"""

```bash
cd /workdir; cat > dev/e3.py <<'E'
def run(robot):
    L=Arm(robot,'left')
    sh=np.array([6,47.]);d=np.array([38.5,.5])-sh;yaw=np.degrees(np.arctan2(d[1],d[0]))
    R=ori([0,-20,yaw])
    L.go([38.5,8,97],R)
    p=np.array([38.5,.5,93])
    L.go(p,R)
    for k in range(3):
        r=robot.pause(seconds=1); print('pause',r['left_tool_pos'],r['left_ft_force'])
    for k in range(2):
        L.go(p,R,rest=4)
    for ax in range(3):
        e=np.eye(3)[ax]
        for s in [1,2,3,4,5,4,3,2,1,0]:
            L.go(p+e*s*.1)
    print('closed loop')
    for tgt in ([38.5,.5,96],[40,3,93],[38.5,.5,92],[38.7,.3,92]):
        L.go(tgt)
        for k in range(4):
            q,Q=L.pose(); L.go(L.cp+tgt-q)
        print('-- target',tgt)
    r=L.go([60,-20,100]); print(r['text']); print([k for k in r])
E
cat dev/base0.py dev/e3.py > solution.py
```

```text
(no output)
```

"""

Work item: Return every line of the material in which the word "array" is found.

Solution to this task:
    sh=np.array([6,47.]);d=np.array([38.5,.5])-sh;yaw=np.degrees(np.arctan2(d[1],d[0]))
    p=np.array([38.5,.5,93])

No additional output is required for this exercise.